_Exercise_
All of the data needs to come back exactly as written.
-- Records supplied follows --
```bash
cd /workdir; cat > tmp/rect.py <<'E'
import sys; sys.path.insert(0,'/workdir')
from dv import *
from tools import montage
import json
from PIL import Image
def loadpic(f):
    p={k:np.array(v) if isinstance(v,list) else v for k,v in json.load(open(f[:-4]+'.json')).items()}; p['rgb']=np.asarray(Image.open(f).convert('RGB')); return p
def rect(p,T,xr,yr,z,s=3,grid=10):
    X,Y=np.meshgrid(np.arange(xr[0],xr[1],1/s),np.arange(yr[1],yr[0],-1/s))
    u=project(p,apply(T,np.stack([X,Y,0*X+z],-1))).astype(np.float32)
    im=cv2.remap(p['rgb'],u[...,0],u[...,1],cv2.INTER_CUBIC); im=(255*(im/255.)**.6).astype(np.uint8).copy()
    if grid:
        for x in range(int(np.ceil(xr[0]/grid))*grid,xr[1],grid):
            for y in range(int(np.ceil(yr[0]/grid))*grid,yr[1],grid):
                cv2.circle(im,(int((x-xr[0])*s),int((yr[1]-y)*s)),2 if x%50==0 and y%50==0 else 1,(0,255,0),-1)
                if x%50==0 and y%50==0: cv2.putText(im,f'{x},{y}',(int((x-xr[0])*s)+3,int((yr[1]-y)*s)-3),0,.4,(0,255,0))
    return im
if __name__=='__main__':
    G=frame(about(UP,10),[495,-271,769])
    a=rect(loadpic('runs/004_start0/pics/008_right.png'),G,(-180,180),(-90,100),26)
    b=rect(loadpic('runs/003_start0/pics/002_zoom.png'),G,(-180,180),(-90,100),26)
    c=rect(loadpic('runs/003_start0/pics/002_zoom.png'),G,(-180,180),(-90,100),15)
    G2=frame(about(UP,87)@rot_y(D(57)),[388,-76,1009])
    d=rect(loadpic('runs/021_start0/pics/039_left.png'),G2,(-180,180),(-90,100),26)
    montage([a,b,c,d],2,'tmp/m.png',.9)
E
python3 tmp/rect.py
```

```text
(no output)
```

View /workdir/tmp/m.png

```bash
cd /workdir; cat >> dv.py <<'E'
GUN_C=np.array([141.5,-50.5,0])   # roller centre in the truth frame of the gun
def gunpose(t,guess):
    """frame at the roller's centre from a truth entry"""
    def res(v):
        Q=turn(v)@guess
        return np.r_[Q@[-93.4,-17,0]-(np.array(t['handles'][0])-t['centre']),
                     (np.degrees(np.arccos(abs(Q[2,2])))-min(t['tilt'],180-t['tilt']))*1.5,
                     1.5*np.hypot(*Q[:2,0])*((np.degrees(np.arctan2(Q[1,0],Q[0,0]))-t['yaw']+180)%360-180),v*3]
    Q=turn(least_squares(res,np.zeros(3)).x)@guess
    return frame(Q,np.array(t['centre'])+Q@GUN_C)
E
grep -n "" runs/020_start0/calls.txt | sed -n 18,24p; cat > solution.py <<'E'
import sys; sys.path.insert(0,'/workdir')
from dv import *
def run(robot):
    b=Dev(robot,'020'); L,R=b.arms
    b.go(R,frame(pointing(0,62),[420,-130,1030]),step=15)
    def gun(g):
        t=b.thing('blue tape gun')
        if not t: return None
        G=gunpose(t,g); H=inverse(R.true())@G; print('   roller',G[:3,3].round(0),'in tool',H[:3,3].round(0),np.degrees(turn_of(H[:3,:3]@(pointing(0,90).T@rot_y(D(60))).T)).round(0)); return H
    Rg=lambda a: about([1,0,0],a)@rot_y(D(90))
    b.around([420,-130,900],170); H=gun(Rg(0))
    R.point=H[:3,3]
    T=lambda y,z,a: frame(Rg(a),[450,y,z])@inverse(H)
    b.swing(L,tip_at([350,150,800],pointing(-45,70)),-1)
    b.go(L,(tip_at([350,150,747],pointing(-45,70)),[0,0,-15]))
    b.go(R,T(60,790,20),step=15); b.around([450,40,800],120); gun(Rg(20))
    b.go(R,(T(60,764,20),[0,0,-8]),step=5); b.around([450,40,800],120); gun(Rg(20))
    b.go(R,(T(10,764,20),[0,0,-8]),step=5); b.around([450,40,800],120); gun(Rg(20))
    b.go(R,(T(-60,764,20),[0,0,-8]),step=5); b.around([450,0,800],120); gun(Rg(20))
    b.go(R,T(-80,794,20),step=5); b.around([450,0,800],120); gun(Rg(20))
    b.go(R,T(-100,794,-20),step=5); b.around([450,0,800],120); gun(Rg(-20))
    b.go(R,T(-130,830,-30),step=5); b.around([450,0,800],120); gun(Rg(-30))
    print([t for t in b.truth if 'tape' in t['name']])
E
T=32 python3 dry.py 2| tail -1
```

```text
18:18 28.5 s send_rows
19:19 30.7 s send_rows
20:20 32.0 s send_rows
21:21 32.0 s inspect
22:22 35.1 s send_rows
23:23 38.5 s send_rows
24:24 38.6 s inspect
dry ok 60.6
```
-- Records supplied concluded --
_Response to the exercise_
```bash
cd /workdir; cat > tmp/rect.py <<'E'
import sys; sys.path.insert(0,'/workdir')
from dv import *
from tools import montage
import json
from PIL import Image
def loadpic(f):
    p={k:np.array(v) if isinstance(v,list) else v for k,v in json.load(open(f[:-4]+'.json')).items()}; p['rgb']=np.asarray(Image.open(f).convert('RGB')); return p
def rect(p,T,xr,yr,z,s=3,grid=10):
    X,Y=np.meshgrid(np.arange(xr[0],xr[1],1/s),np.arange(yr[1],yr[0],-1/s))
    u=project(p,apply(T,np.stack([X,Y,0*X+z],-1))).astype(np.float32)
    im=cv2.remap(p['rgb'],u[...,0],u[...,1],cv2.INTER_CUBIC); im=(255*(im/255.)**.6).astype(np.uint8).copy()
    if grid:
        for x in range(int(np.ceil(xr[0]/grid))*grid,xr[1],grid):
            for y in range(int(np.ceil(yr[0]/grid))*grid,yr[1],grid):
                cv2.circle(im,(int((x-xr[0])*s),int((yr[1]-y)*s)),2 if x%50==0 and y%50==0 else 1,(0,255,0),-1)
                if x%50==0 and y%50==0: cv2.putText(im,f'{x},{y}',(int((x-xr[0])*s)+3,int((yr[1]-y)*s)-3),0,.4,(0,255,0))
    return im
if __name__=='__main__':
    G=frame(about(UP,10),[495,-271,769])
    a=rect(loadpic('runs/004_start0/pics/008_right.png'),G,(-180,180),(-90,100),26)
    b=rect(loadpic('runs/003_start0/pics/002_zoom.png'),G,(-180,180),(-90,100),26)
    c=rect(loadpic('runs/003_start0/pics/002_zoom.png'),G,(-180,180),(-90,100),15)
    G2=frame(about(UP,87)@rot_y(D(57)),[388,-76,1009])
    d=rect(loadpic('runs/021_start0/pics/039_left.png'),G2,(-180,180),(-90,100),26)
    montage([a,b,c,d],2,'tmp/m.png',.9)
E
python3 tmp/rect.py
```

```text
(no output)
```

View /workdir/tmp/m.png

```bash
cd /workdir; cat >> dv.py <<'E'
GUN_C=np.array([141.5,-50.5,0])   # roller centre in the truth frame of the gun
def gunpose(t,guess):
    """frame at the roller's centre from a truth entry"""
    def res(v):
        Q=turn(v)@guess
        return np.r_[Q@[-93.4,-17,0]-(np.array(t['handles'][0])-t['centre']),
                     (np.degrees(np.arccos(abs(Q[2,2])))-min(t['tilt'],180-t['tilt']))*1.5,
                     1.5*np.hypot(*Q[:2,0])*((np.degrees(np.arctan2(Q[1,0],Q[0,0]))-t['yaw']+180)%360-180),v*3]
    Q=turn(least_squares(res,np.zeros(3)).x)@guess
    return frame(Q,np.array(t['centre'])+Q@GUN_C)
E
grep -n "" runs/020_start0/calls.txt | sed -n 18,24p; cat > solution.py <<'E'
import sys; sys.path.insert(0,'/workdir')
from dv import *
def run(robot):
    b=Dev(robot,'020'); L,R=b.arms
    b.go(R,frame(pointing(0,62),[420,-130,1030]),step=15)
    def gun(g):
        t=b.thing('blue tape gun')
        if not t: return None
        G=gunpose(t,g); H=inverse(R.true())@G; print('   roller',G[:3,3].round(0),'in tool',H[:3,3].round(0),np.degrees(turn_of(H[:3,:3]@(pointing(0,90).T@rot_y(D(60))).T)).round(0)); return H
    Rg=lambda a: about([1,0,0],a)@rot_y(D(90))
    b.around([420,-130,900],170); H=gun(Rg(0))
    R.point=H[:3,3]
    T=lambda y,z,a: frame(Rg(a),[450,y,z])@inverse(H)
    b.swing(L,tip_at([350,150,800],pointing(-45,70)),-1)
    b.go(L,(tip_at([350,150,747],pointing(-45,70)),[0,0,-15]))
    b.go(R,T(60,790,20),step=15); b.around([450,40,800],120); gun(Rg(20))
    b.go(R,(T(60,764,20),[0,0,-8]),step=5); b.around([450,40,800],120); gun(Rg(20))
    b.go(R,(T(10,764,20),[0,0,-8]),step=5); b.around([450,40,800],120); gun(Rg(20))
    b.go(R,(T(-60,764,20),[0,0,-8]),step=5); b.around([450,0,800],120); gun(Rg(20))
    b.go(R,T(-80,794,20),step=5); b.around([450,0,800],120); gun(Rg(20))
    b.go(R,T(-100,794,-20),step=5); b.around([450,0,800],120); gun(Rg(-20))
    b.go(R,T(-130,830,-30),step=5); b.around([450,0,800],120); gun(Rg(-30))
    print([t for t in b.truth if 'tape' in t['name']])
E
T=32 python3 dry.py 2| tail -1
```

```text
18:18 28.5 s send_rows
19:19 30.7 s send_rows
20:20 32.0 s send_rows
21:21 32.0 s inspect
22:22 35.1 s send_rows
23:23 38.5 s send_rows
24:24 38.6 s inspect
dry ok 60.6
```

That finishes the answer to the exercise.